What kind of case studies does Schwarz present? It’s indeed a smorgasbord of UFO encounters: pure sightings in the sky, landings with associated crop circles, telepathic interfaces with craft occupants, telekinetic “poltergeist”-like movements of objects in homes, mysterious episodes of paralysis, even episodes as extreme as repeated lifelong UFO contact. The Men in Black make an appearance, as do the recurring ufological trope of uncanny humans who seem “remote controlled.” Tangible evidence takes the form of photos and motion picture film. Schwarz’s approach—as can be seen by his selection of cases and willingness to integrate cryptozoology, hauntings, traditional psi abilities such as telepathy and telekinesis—is ecumenical and willing to admit all paranormal happenings as having a common source; this was a fairly common approach in the 1970s, as can be seen in works like John Keel’s The Eighth Tower (1975).
Two of the cases that Schwarz lingers on in UFO-Dynamics are the Betty and Barney Hill abduction episode (which took place in 1961), and the Stella Lansing films (which she began recording in 1967). The prominence of both cases is due to their uniqueness: Betty and Barney Hill were the first widely known “abductees” in the world of ufology, and Stella Lansing took a still-unmatched number of still and motion pictures of the UFOs she encountered. The Hills’ repute in the world of ufology is well-attested and I won’t repeat it here. The couple had reportedly “recovered” their abduction memories with the help of hypnosis sessions with a Dr. Benjamin Simon, and the initial account of their experience was published in 1966’s The Interrupted Journey by John G. Fuller. By the time Schwarz traveled to meet Betty Hill in New Hampshire in 1976 (Barney had passed away in 1969), she was much engaged with the ufological community. Schwarz was dealing now with interviews about experiences over a decade old, firmly ensconced and repeated among ufologists for almost as long, and as such maintains an analytical outlook on Betty Hill’s experiences both in 1961 and since. He finds the same threads of overall non-UFO paranormal activity and synchronicity that he had seen in other cases. Likewise, with the enormous amount of film evidence and encounter experiences presented to Schwarz by Stella Lansing, Schwarz concedes that it is impossible that the preponderance of evidence was solely a hoax, and believes there is something about Lansing herself that’s causing all these strange film effects and UFO encounters. In both cases, Schwarz’s ufodynamics prove that it is the “specialness” of the UFO experiencer that is at the center of the experience. Schwarz never turns this assertion into an indictment of the witnesses as delusional or hoaxers, however; his conclusion is that these people are receptive to some power that allows them to perceive paranormal phenomena.

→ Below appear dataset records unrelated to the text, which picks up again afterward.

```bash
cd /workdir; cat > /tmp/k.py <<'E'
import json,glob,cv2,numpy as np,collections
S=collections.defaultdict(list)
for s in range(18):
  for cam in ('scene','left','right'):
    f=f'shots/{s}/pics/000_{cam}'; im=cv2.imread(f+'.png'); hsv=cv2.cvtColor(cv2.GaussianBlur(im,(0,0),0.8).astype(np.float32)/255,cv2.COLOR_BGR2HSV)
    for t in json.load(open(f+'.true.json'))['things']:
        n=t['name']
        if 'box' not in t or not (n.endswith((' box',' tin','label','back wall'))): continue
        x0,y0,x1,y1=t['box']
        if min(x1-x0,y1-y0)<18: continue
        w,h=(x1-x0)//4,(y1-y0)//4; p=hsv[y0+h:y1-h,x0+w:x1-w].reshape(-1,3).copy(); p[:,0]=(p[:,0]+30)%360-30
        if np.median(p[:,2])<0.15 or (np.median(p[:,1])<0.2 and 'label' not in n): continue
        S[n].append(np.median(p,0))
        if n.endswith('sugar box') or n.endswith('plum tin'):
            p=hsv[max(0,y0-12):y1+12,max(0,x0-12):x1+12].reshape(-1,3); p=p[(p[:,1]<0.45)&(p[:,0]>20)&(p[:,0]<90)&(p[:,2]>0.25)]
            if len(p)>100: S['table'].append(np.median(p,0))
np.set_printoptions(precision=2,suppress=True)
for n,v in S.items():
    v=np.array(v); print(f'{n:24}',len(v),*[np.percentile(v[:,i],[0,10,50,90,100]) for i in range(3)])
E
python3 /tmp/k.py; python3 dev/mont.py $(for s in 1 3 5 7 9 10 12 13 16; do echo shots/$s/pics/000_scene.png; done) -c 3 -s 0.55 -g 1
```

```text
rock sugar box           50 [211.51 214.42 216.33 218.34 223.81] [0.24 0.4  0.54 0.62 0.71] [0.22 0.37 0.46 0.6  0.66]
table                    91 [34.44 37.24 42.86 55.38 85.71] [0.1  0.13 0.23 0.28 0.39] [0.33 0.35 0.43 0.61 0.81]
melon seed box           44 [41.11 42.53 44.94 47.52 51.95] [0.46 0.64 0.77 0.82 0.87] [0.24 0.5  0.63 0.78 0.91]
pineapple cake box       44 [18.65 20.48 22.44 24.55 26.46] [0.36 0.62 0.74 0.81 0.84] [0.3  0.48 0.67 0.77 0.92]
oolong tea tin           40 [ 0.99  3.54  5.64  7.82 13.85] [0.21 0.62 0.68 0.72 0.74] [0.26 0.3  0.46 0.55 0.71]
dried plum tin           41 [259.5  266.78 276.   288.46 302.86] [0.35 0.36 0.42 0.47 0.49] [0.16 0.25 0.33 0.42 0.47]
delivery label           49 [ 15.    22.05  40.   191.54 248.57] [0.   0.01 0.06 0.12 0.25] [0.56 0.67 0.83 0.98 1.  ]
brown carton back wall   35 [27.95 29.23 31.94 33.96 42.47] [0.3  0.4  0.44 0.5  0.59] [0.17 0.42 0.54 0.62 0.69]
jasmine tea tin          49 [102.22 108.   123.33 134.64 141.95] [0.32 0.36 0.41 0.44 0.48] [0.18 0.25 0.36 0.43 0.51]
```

It’s intriguing to consider Schwarz’s holistic investigations in the terms of his ufodynamics. Schwarz admits more than the then-prevailing “extraterrestrial craft visitations” theory in his work. As we’ve seen, his own framework invites psychic and even personal spiritual explanations of UFO encounters. But why is this his approach, as opposed to a purely physical or even a Jungian or Valléean psychosocial explanation? When you reread the introduction to UFO-Dynamics after having observed his methods, you begin to understand where Schwarz’s own personal experiences and “case history” have influenced his theoretical framework:
In the midst of my early UFO studies, my physician father had died. Then exactly one year to the day of my father’s death, my mother succumbed to a highly malignant brain tumor. These tragedies were compounded by my twelve-year-old daughter’s developing juvenile diabetes mellitus…. Despite the dubious advantages of being a physician myself, I was almost as helpless as anyone else in these situations. However, because of the gravity of their illnesses I paid particular heed to accounts of alleged UFO-mediated medical benefits, such as healing from cancer…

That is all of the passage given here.